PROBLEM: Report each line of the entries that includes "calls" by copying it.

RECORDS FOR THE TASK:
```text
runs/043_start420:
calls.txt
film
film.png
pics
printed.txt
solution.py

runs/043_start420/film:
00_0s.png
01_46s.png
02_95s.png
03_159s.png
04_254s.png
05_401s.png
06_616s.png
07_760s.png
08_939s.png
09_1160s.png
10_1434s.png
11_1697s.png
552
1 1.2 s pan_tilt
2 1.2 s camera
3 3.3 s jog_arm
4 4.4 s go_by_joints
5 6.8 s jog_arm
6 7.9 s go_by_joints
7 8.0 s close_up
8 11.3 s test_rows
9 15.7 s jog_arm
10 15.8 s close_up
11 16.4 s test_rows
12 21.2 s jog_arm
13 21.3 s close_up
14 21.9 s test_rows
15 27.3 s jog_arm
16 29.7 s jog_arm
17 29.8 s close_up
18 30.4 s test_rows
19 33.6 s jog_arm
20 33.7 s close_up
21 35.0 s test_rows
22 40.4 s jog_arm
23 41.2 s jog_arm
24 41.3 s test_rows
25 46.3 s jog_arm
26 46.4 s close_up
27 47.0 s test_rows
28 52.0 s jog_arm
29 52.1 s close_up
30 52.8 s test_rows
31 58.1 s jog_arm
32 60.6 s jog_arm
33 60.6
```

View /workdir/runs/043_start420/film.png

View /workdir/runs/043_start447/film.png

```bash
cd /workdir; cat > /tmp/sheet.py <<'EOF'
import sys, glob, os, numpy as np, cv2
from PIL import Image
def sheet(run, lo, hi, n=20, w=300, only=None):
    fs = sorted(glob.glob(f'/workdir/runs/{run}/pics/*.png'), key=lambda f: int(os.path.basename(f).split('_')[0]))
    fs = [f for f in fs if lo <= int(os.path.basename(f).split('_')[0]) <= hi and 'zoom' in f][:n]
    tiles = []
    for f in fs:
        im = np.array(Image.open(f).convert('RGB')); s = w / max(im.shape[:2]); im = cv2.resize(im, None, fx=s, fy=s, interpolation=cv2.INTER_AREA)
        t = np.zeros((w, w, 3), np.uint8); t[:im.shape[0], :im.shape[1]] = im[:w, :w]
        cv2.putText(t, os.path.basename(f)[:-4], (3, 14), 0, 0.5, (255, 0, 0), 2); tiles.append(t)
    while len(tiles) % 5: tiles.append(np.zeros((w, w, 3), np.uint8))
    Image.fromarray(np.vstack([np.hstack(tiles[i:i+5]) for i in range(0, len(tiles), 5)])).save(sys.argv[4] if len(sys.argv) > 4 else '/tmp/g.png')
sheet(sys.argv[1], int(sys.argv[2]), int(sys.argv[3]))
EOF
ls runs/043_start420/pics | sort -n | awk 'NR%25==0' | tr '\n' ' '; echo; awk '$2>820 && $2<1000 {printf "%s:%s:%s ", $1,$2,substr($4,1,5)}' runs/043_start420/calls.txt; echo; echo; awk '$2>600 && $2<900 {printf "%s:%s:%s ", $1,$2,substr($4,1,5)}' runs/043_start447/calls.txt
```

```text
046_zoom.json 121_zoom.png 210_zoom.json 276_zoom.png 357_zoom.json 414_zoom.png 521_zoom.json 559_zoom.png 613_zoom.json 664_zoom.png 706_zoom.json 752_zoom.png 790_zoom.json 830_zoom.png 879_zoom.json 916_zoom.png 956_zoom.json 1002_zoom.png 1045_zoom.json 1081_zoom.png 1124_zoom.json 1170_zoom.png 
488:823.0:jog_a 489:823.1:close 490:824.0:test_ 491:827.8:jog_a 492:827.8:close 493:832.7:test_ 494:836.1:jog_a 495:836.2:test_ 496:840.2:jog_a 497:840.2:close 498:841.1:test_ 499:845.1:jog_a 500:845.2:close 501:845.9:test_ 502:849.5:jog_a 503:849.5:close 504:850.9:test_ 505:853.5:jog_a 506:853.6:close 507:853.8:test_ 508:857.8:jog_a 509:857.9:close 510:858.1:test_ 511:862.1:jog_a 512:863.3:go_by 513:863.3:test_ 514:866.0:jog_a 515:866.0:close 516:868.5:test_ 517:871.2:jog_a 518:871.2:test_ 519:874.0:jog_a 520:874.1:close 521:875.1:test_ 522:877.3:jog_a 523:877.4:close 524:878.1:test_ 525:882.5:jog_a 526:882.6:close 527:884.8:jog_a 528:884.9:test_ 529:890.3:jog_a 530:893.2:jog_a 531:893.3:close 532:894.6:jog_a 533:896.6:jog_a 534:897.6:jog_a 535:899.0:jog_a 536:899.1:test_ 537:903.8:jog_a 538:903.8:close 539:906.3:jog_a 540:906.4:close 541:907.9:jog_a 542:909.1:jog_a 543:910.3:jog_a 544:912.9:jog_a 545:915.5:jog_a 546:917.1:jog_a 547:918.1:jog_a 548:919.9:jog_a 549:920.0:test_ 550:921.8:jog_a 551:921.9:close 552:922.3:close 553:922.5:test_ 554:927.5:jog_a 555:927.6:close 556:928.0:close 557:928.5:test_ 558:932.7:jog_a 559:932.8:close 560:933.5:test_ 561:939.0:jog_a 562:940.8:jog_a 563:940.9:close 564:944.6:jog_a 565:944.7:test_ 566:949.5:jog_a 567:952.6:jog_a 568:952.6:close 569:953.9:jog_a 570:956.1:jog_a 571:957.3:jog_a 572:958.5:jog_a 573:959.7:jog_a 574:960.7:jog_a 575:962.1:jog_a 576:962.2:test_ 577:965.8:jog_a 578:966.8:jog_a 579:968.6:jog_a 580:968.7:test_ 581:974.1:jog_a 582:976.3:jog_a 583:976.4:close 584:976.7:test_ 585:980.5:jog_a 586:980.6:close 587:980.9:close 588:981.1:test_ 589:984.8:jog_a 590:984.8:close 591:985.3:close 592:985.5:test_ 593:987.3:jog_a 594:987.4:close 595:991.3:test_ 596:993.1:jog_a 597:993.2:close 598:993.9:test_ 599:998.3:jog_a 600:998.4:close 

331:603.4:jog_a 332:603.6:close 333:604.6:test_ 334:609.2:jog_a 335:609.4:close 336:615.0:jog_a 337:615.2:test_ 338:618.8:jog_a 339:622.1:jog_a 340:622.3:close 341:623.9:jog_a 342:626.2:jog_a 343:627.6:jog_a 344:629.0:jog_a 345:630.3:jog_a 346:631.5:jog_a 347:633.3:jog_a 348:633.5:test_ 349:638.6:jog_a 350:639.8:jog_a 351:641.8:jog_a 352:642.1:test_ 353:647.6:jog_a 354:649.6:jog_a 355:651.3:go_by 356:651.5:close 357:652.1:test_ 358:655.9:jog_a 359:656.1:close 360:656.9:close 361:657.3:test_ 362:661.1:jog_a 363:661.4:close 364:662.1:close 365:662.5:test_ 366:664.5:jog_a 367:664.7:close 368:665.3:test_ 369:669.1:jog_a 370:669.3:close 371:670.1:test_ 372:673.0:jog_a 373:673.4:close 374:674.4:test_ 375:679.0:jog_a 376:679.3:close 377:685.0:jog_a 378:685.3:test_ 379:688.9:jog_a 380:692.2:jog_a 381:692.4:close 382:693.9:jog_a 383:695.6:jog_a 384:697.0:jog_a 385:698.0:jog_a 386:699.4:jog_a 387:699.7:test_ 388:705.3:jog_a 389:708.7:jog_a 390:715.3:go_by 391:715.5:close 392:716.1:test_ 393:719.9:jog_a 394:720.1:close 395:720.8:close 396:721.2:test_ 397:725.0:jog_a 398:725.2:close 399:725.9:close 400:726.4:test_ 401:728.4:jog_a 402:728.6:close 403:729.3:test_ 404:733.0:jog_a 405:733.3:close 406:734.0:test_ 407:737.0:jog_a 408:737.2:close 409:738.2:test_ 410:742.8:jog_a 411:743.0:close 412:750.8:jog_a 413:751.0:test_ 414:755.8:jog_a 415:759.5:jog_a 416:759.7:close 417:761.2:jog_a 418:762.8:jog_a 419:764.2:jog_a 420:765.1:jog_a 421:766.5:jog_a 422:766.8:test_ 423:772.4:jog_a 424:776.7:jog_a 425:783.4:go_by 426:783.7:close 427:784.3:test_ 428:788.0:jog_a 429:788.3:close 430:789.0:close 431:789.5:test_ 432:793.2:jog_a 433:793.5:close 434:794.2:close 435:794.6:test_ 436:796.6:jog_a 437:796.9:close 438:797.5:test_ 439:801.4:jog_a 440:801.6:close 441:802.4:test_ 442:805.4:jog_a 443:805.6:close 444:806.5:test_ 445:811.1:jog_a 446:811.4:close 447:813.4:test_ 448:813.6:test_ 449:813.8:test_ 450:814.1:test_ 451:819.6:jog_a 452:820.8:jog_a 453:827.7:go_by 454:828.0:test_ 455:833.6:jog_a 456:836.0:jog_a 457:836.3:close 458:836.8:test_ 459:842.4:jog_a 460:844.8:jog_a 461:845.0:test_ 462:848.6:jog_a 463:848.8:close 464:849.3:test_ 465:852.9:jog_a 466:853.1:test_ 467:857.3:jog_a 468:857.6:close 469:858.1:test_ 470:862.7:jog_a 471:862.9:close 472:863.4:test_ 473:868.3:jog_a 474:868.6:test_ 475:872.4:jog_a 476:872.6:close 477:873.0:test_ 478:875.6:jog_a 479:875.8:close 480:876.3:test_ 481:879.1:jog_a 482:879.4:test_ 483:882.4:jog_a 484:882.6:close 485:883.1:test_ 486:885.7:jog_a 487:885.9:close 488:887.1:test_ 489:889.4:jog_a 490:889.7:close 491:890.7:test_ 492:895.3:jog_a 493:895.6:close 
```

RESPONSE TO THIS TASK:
calls.txt
ls runs/043_start420/pics | sort -n | awk 'NR%25==0' | tr '\n' ' '; echo; awk '$2>820 && $2<1000 {printf "%s:%s:%s ", $1,$2,substr($4,1,5)}' runs/043_start420/calls.txt; echo; echo; awk '$2>600 && $2<900 {printf "%s:%s:%s ", $1,$2,substr($4,1,5)}' runs/043_start447/calls.txt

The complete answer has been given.